Parler pendant les combats
26 avril 2025Les combats dans Donjons & Dragons sont des moments intenses : les dés roulent, les sorts fusent, les monstres hurlent… et les joueurs aussi. Mais combien de temps un personnage peut-il vraiment discuter pendant six secondes de combat effréné ? Comment gérer un joueur qui passe son tour à discuter stratégie avec ses compères ? Comment gérer un personnage qui fait une sérénade en plein milieu de son tour ?
C’est un sujet peu simple aux milles réponses… Il faut opérer dans tout cela une distinction entre le joueur et le personnage, et trancher ce que chacun a le droit ou non de faire pendant et en dehors de son tour.
Dans cet article, je fais le point sur les règles officielles, les pratiques de table les plus courantes, et j’émet quelques propositions et astuces maison pour que le jeu reste fluide.
L’objectif est de trouver un équilibre entre :
- Le réalisme (6 secondes par tour)
- La stratégie d’équipe (coordination des joueurs)
- Le roleplay (interactions caractéristiques des personnages)
- La fluidité du combat (ne pas ralentir l’action)
Sommaire
La règle officielle
Dans D&D 5e, parler pendant son tour est considéré comme une “interaction gratuite”. Selon le Manuel des Joueurs (2014) p.190, vous pouvez communiquer “dans la mesure du possible, par phrases brèves ou par gestes” en tant qu’action gratuite pendant votre tour.
Donc, techniquement, pas de monologue dramatique ou de briefing tactique façon général Patton.
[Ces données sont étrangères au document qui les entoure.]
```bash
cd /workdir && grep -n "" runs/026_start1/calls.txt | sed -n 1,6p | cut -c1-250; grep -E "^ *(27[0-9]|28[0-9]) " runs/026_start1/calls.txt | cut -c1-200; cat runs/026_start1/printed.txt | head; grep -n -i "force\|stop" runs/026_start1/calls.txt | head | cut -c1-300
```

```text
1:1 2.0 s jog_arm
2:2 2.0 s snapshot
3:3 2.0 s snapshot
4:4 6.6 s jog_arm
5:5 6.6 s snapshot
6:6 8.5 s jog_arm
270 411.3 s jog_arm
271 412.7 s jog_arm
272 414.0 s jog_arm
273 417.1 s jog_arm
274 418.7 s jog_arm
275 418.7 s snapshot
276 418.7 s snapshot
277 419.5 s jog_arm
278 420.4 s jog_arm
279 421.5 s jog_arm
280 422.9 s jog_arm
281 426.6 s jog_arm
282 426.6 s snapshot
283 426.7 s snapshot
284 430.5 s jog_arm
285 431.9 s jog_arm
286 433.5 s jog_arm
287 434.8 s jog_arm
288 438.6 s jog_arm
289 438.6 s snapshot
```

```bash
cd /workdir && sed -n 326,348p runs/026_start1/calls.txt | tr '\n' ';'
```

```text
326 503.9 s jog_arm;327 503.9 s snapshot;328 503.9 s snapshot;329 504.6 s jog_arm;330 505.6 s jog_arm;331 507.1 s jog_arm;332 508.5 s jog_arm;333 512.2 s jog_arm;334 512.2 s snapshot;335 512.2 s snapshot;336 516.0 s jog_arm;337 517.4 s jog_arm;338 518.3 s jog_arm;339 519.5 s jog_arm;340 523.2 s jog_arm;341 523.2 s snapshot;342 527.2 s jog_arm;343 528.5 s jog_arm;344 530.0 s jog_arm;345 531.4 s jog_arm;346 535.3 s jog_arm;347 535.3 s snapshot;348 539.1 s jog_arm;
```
Mais le texte reste volontairement vague, ce qui ouvre la porte à différentes interprétations.
Deux approches à essayer
Pour ma part j’ai essayé deux approches diamétralement opposées au sein de mon groupe de joueurs : le tour par tour où chaque personnage ne peut s’exprimer que durant son tour, et l’approche inverse où chaque personnage entend tout et est libre de s’exprimer.
Chaque approche a ses avantages et ses inconvénients. Aucune d’elle n’a foncièrement pris racine au sein de mon groupe mais étant donné que chaque dynamique de groupe et chaque table de jeu est différente cela peut valoir le coup de les passer en revue et de les essayer !
Option 1 : tour par tour
Chaque personnage ne peut s’exprimer que pendant son propre tour. Pas de discussions entre les tours, sauf pour de brèves interjections (réaction instinctive, cri bref, etc.). Cela reflète le chaos d’un combat réel, où parler et écouter simultanément n’est pas si évident.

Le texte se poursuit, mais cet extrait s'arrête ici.